Central Florida's Independent Jewish Voice

Why Bubbe, what big teeth you have!

Seeing the green scaly skin and long snouts on the characters, you might not guess at first that Ed Shankman’s latest book is about a child’s visit to his grandmother in the Sunshine State—inspired, in fact, by his own two Jewish bubbes, one assimilated and sophisticated, the other the embodiment of Yiddishkeit to her core.

“Both these women were amazingly influential in my life, taught me all kinds of stuff, and showered me with unconditional love and appreciation,” he told N.J. Jewish News. “The grandma in the story is a composite of them both.”

In My Grandma Lives in Florida, done with illustrator Dave O’Neill, adoring old ladies and gators get merrily blended through rhyme.

Why the Verona resident—a creative director at an ad agency—chose to cast alligators in this tale of family love is complicated: It has to do with the fact that Florida has lots of them, that illustrator Dave O’Neill can make even hideous creatures look cuddly, and that Shankman adores animals.

He and his wife Miriam, whom he met when he lived in Israel for two years, have cats—clearly beloved by both of them.
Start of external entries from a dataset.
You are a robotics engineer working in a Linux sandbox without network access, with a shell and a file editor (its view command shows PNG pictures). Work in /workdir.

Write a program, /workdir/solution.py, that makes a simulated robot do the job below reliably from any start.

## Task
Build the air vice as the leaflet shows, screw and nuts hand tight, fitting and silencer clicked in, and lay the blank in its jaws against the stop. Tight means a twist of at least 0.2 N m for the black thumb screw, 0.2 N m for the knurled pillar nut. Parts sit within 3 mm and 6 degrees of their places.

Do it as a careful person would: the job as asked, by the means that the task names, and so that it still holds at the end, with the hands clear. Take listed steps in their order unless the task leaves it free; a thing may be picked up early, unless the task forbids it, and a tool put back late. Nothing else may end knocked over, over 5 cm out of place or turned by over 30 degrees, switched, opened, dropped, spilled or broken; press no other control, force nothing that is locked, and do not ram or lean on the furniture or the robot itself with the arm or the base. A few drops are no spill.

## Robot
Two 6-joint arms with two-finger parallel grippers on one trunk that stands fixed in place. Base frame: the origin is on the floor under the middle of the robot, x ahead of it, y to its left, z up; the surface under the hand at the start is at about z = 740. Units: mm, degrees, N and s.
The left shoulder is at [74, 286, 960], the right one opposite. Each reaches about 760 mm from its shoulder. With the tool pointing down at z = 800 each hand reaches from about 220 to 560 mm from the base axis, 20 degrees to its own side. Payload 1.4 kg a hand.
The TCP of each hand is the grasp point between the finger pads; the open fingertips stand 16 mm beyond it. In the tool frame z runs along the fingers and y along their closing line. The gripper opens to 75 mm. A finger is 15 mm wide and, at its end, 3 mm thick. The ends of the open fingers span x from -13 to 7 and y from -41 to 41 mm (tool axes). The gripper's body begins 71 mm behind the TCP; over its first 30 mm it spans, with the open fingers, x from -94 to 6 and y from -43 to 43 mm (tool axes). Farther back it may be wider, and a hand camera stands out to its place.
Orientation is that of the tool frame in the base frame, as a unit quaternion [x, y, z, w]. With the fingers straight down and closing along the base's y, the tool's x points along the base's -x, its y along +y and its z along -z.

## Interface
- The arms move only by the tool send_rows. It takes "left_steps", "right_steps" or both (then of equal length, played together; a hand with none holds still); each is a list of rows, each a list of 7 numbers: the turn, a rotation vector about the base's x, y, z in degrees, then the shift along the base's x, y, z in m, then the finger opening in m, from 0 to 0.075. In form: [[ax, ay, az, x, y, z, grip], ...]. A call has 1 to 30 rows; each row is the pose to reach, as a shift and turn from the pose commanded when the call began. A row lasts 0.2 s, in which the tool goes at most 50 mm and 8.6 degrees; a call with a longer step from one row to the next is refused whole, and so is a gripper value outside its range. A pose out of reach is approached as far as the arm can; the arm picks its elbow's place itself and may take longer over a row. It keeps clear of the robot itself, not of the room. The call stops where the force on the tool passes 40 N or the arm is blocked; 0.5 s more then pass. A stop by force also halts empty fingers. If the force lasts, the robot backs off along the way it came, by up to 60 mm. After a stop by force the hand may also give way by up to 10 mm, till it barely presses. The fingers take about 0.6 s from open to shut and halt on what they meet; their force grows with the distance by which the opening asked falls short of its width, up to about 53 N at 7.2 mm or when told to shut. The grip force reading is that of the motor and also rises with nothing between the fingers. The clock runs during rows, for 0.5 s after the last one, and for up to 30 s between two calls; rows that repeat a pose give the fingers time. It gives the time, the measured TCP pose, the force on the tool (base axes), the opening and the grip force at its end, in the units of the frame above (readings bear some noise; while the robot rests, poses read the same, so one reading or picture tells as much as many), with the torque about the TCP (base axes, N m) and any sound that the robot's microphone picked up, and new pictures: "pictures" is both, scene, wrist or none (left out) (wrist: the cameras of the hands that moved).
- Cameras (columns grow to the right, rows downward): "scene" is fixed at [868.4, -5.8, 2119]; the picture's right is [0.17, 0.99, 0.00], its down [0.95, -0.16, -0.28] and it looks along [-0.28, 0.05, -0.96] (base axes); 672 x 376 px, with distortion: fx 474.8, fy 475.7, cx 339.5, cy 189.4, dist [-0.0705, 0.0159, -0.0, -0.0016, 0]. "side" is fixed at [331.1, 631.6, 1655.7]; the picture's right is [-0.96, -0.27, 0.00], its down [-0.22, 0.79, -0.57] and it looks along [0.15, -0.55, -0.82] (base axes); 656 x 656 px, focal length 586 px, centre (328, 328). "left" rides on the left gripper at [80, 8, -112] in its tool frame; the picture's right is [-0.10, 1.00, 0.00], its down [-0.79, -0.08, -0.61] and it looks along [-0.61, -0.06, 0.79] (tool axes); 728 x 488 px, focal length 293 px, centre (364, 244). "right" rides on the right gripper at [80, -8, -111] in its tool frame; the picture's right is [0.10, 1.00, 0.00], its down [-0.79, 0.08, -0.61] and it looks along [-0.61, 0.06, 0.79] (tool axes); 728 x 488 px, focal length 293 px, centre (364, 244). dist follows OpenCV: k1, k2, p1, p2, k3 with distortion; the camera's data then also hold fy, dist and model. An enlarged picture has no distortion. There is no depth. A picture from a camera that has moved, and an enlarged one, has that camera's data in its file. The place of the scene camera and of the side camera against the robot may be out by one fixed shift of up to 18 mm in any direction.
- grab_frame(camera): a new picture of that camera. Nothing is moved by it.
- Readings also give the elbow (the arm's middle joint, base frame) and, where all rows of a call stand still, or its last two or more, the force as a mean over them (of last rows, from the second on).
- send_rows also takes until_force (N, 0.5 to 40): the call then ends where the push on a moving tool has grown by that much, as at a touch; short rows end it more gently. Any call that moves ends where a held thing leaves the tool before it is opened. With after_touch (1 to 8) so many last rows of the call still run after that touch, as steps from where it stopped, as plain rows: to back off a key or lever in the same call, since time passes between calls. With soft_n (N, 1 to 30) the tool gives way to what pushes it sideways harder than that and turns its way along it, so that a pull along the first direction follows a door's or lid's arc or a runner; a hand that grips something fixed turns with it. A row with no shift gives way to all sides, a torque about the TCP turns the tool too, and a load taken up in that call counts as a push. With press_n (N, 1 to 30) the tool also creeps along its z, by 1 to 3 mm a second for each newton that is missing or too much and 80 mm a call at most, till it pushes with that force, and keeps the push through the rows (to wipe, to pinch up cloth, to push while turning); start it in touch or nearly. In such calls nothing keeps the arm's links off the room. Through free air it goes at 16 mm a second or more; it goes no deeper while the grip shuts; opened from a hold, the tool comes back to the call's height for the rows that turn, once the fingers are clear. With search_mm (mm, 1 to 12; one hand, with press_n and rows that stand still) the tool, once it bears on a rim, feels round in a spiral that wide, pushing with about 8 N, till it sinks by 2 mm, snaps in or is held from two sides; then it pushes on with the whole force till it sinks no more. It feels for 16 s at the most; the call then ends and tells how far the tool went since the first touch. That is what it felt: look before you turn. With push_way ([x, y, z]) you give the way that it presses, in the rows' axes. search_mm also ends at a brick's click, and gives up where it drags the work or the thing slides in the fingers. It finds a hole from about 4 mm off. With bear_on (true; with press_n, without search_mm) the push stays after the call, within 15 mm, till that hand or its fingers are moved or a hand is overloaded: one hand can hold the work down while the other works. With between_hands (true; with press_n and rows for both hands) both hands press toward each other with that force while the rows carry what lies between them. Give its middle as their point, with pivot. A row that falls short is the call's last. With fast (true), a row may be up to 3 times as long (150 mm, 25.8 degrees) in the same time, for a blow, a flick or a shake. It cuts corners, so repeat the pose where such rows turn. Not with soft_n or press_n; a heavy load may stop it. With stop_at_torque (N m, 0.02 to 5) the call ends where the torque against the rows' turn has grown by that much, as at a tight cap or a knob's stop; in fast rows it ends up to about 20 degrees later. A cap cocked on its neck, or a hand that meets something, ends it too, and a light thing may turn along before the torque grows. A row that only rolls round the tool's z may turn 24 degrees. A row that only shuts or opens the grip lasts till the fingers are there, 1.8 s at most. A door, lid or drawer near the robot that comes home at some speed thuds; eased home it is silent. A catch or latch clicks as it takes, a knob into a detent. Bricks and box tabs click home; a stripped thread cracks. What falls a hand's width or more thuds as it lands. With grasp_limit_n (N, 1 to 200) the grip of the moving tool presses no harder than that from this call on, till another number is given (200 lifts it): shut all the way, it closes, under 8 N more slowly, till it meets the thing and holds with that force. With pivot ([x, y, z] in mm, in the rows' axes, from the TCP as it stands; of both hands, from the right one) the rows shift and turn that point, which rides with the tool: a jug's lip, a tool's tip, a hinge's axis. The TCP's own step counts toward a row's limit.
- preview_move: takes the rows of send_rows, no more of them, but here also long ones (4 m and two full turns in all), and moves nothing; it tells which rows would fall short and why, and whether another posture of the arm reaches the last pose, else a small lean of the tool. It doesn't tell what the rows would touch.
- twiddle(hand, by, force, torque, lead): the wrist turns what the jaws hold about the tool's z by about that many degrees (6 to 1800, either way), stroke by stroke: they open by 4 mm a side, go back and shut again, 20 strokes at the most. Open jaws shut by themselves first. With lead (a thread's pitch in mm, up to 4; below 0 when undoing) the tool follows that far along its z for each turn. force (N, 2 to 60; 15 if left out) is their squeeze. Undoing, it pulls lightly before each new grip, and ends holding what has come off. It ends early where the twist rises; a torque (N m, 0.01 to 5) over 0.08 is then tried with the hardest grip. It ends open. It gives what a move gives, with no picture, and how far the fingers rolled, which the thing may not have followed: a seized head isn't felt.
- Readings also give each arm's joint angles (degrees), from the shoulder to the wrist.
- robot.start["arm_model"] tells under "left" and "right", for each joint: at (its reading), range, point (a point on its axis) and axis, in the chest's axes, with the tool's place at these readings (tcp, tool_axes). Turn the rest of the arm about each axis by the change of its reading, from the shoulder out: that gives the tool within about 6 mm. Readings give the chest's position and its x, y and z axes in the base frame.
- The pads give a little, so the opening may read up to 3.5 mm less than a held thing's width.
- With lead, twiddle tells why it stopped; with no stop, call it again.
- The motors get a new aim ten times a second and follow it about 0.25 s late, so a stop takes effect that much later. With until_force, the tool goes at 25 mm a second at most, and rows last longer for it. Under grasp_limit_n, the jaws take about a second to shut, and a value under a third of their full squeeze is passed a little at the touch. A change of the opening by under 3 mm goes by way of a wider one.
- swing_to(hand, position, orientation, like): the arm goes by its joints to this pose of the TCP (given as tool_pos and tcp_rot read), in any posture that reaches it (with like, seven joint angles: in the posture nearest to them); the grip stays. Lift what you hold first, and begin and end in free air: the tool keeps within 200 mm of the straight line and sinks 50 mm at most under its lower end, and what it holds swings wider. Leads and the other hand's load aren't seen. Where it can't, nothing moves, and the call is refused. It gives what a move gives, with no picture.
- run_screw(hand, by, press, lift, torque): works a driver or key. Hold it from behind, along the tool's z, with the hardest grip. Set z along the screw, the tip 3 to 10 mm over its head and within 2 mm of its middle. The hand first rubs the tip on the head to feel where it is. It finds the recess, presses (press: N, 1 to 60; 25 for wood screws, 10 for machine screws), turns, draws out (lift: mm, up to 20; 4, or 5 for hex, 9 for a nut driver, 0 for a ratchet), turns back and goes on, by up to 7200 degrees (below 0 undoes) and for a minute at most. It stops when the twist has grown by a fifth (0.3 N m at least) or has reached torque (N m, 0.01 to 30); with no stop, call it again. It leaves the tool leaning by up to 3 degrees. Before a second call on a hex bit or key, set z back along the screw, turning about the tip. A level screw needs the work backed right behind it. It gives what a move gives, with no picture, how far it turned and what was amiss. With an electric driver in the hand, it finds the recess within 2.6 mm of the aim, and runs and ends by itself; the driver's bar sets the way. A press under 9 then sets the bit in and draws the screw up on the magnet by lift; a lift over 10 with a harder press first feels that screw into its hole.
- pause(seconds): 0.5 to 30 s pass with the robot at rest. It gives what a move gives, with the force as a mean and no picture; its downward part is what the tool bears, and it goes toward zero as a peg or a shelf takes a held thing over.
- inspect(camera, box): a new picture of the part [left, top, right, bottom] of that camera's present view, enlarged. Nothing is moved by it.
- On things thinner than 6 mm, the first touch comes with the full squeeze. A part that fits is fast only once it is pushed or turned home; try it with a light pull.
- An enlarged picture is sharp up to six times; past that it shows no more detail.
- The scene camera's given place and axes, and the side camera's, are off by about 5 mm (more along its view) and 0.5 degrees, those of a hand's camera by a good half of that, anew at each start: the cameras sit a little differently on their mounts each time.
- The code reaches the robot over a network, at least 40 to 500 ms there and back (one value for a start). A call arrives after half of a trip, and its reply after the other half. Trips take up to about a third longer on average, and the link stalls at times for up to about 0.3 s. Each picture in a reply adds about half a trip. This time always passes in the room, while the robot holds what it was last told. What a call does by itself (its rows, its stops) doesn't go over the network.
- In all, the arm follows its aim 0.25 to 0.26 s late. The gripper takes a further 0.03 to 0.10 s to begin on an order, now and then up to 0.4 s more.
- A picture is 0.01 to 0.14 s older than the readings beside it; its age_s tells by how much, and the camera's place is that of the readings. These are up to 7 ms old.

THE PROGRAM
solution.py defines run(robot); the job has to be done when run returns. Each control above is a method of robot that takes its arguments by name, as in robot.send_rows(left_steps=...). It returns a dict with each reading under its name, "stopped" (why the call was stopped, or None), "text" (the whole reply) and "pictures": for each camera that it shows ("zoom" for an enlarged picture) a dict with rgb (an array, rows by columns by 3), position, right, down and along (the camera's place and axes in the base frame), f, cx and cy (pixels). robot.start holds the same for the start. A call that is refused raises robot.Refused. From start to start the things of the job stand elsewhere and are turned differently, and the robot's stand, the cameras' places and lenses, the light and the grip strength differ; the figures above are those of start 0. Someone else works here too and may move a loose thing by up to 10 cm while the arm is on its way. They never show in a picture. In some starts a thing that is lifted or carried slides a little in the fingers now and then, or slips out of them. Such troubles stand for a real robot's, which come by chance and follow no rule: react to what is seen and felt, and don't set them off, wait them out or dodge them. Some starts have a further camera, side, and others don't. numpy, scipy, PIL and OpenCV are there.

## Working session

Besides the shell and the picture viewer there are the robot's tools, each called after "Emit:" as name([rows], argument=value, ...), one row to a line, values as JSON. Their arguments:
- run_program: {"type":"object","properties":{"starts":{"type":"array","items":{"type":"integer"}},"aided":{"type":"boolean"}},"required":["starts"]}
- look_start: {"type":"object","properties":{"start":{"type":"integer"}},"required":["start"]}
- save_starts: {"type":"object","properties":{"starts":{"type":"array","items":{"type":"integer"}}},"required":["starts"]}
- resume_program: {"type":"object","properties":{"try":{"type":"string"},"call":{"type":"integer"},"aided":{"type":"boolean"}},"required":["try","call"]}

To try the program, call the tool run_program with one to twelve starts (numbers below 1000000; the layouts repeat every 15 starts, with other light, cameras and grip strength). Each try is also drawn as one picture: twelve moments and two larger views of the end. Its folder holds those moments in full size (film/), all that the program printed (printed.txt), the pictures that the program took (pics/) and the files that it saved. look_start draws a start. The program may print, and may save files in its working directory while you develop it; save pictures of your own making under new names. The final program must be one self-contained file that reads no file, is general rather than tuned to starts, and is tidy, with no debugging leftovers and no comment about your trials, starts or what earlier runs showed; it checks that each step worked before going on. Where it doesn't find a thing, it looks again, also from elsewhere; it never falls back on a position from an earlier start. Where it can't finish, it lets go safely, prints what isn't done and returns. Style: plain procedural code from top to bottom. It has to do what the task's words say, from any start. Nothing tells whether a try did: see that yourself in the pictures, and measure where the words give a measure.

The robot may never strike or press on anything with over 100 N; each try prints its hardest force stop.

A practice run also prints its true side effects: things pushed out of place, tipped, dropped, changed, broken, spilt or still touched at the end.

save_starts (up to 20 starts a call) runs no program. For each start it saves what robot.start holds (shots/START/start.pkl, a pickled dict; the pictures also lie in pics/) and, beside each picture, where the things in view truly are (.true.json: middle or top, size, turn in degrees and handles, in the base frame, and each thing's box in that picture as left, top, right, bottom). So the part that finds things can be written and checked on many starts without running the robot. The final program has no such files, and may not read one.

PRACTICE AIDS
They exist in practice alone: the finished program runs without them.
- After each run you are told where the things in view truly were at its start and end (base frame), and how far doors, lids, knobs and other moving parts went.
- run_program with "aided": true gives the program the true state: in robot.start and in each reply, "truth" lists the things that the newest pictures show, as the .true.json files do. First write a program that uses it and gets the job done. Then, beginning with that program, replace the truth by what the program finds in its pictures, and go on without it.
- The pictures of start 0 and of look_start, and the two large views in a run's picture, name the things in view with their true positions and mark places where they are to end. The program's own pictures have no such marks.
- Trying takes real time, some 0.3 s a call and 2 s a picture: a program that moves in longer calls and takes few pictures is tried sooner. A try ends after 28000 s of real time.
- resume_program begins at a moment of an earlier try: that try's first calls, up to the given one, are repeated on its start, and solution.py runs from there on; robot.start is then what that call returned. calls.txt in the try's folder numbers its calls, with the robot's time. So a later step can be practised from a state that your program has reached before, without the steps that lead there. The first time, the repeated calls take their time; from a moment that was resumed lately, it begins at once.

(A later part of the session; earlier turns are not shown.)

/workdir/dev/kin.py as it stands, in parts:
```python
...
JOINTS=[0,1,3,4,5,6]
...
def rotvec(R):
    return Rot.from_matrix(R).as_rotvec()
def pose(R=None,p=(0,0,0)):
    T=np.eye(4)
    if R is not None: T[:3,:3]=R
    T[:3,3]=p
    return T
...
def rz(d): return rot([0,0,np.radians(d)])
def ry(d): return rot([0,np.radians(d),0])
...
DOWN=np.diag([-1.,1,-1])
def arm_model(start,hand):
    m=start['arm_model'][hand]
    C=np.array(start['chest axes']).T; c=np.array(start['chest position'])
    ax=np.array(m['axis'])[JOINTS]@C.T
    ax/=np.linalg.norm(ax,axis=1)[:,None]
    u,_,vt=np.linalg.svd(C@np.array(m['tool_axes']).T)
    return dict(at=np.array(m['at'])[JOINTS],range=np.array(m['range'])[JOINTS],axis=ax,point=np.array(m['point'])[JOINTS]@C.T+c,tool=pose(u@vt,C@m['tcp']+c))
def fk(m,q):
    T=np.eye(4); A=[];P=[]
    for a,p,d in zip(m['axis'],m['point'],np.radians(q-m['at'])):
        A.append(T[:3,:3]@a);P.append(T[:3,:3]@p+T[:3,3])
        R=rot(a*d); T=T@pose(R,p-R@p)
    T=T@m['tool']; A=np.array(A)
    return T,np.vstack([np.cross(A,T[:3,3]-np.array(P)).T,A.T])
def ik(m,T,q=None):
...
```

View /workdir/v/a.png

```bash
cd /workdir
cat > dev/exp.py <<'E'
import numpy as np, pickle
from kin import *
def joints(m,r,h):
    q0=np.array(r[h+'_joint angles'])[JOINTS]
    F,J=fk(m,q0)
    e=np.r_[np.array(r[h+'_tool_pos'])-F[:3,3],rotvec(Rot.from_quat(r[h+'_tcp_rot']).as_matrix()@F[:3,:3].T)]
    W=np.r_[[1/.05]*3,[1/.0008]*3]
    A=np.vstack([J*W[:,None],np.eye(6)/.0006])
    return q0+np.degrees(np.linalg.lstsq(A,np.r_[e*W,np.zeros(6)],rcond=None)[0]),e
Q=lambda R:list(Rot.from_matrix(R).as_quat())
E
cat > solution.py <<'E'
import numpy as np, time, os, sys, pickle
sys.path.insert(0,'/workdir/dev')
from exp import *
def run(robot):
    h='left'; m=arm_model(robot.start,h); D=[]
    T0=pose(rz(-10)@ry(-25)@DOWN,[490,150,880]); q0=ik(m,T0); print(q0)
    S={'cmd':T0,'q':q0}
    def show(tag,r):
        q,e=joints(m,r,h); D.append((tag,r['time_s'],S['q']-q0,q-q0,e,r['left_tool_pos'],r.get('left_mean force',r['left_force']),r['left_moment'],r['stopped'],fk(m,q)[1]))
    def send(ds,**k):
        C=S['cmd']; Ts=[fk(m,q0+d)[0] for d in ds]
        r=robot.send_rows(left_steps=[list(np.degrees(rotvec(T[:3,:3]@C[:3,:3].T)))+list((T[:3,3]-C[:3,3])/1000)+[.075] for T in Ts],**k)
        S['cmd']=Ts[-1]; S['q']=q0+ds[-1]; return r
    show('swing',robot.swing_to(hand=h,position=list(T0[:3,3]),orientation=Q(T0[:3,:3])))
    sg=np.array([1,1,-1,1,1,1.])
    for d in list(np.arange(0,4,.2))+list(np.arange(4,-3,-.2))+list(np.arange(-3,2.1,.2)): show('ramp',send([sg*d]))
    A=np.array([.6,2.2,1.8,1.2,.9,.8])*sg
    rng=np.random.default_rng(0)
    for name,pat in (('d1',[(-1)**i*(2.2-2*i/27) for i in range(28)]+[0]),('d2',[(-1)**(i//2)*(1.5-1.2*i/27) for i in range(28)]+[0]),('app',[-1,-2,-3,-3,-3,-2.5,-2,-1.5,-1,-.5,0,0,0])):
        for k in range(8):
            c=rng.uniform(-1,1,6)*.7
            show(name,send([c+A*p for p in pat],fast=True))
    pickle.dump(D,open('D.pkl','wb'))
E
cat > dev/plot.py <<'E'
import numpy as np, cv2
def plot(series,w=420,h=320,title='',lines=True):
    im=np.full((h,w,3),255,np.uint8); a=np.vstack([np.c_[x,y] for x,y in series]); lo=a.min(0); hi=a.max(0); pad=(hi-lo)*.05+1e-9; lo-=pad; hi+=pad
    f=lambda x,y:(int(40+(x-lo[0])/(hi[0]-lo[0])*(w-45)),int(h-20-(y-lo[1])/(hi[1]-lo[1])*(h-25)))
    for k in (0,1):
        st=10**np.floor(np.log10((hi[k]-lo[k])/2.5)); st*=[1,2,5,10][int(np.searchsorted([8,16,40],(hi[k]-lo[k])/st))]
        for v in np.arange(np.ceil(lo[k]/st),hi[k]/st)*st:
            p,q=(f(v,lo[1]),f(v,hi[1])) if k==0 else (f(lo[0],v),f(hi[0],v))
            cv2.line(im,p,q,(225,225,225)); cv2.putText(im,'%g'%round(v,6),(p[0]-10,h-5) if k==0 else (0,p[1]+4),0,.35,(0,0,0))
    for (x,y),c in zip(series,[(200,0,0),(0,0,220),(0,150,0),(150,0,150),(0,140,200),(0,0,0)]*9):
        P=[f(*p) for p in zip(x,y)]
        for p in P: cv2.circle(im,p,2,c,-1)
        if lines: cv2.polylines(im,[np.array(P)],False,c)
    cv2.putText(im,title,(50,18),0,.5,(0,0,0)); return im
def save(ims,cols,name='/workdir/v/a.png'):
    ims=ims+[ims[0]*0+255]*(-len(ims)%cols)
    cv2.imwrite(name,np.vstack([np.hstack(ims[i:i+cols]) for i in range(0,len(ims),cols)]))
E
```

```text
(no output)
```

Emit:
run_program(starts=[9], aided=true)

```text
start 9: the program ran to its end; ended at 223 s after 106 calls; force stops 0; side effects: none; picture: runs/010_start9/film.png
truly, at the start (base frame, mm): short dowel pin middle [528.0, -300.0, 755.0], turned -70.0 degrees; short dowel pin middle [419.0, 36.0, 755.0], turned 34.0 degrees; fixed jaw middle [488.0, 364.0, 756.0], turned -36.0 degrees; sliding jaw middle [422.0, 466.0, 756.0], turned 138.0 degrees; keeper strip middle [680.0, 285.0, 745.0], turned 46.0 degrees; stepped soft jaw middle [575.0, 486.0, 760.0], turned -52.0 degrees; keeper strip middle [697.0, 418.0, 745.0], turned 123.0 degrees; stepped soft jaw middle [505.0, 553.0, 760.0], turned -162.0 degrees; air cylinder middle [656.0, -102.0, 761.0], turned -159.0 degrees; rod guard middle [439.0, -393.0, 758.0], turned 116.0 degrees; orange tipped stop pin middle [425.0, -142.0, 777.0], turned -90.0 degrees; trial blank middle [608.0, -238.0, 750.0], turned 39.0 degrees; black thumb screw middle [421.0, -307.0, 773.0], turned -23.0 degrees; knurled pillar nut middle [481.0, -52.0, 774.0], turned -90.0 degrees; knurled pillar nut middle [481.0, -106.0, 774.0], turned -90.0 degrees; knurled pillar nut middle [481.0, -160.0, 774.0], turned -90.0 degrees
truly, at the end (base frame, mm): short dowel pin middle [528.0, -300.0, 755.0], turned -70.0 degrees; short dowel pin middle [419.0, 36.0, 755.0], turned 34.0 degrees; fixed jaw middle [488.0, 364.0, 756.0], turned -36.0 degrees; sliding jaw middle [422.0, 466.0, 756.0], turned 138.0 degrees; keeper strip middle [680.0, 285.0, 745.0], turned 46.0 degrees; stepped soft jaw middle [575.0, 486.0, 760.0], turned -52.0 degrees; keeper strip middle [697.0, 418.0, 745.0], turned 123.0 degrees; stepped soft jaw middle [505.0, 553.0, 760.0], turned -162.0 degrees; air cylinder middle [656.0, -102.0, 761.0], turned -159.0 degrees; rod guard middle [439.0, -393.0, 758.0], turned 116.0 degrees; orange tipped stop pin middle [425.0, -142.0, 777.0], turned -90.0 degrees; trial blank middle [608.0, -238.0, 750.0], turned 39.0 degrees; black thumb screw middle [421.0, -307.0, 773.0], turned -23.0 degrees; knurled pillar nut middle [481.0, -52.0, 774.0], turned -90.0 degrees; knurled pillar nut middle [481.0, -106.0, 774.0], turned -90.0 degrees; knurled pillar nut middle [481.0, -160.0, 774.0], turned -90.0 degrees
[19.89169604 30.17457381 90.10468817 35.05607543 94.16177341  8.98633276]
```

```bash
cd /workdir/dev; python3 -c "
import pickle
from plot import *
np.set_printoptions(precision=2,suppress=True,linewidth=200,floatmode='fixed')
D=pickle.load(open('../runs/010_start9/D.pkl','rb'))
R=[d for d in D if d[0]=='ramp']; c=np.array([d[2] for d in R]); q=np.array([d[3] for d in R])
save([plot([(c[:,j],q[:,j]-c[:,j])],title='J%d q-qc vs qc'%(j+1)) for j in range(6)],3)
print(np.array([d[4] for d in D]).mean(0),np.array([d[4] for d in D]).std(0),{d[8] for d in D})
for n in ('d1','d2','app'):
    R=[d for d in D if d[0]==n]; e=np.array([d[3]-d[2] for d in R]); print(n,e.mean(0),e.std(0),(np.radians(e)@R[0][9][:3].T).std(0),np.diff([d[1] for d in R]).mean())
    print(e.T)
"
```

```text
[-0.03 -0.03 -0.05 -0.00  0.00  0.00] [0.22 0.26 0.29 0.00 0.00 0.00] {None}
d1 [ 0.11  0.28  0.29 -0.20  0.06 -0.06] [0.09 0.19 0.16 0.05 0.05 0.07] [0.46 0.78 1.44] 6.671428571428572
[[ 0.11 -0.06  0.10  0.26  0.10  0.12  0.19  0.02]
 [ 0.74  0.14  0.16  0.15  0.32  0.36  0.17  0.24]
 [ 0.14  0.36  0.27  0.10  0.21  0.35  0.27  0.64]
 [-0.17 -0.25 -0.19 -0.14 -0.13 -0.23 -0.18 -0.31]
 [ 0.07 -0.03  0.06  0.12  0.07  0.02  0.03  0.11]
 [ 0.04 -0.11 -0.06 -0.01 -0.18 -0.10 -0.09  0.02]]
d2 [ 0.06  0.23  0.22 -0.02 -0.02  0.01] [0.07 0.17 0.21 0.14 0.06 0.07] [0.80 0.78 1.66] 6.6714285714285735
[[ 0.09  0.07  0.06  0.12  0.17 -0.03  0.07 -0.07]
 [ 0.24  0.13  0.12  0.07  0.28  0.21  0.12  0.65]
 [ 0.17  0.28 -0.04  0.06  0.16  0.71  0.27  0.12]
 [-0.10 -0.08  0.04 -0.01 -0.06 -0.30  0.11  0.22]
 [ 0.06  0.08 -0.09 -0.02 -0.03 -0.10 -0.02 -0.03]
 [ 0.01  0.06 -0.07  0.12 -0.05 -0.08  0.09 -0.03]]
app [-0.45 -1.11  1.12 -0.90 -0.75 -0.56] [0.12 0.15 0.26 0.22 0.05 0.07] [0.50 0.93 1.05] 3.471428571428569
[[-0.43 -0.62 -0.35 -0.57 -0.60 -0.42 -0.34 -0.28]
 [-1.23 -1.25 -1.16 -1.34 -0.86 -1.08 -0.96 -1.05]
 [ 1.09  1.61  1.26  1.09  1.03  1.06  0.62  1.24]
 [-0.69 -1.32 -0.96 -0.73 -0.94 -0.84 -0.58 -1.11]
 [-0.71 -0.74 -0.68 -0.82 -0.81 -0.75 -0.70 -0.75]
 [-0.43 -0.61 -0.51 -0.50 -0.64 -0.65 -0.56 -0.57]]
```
They don’t have children, but the mindset of the young is something to which Shankman is clearly attuned. “I’m a kid myself,” he declared.

The book begins, “My grandma lives in Florida/ And that is where we go/ When daddy says he cannot stand/ Another inch of snow.”

Along with a travelogue of Florida, the book includes scenes familiar to any child who has spent a vacation with bubbe: “When we go inside, grandma gives me a kiss/ In fact, there’s no place on my face she will miss/ I may wriggle and giggle and grumble and hiss/ But only a grandma can kiss you like this.”

Shankman said he discovered the magic of rhyme while reading Dr. Seuss books as a kid—and as an adult, he confesses, “I still find them absolutely wonderful. When people compare my books to Dr. Seuss’s, I’m honored,” he said.

He wrote his first children’s story when he was 17. A teacher was scolding him for his lack of attention to work, and he answered that he didn’t need the academic stuff because he was going to be a kids’ author.

“She told me it was harder than I thought, so I wrote a story just to spite her, to prove her wrong,” he said. He wrote it that night and read it to her the next morning, in front of the class.

“She apologized to me,” he recalled.

Despite that quick start, Shankman, now 53, said it takes him and O’Neill about a year to complete a book; their other works include The Boston Balloonies, The Cods of Cape Cod, Champ and Me by the Maple Tree, The Bourbon Street Band Is Back, and I Met a Moose in Maine One Day.

However, even after sales of their latest book reached 40,000 copies, and they received enthusiastic reviews of their work along the way, Shankman admitted that his teacher was not completely wrong. It is hard to make a living as a children’s book author, and he has no plans to give up his day job any time soon.

In the meantime, he loves his work at the ad agency, bringing out the creativity in other people, but asked if he’d switch to writing kids’ books full-time if he could, Shankman replied, “In a heartbeat.”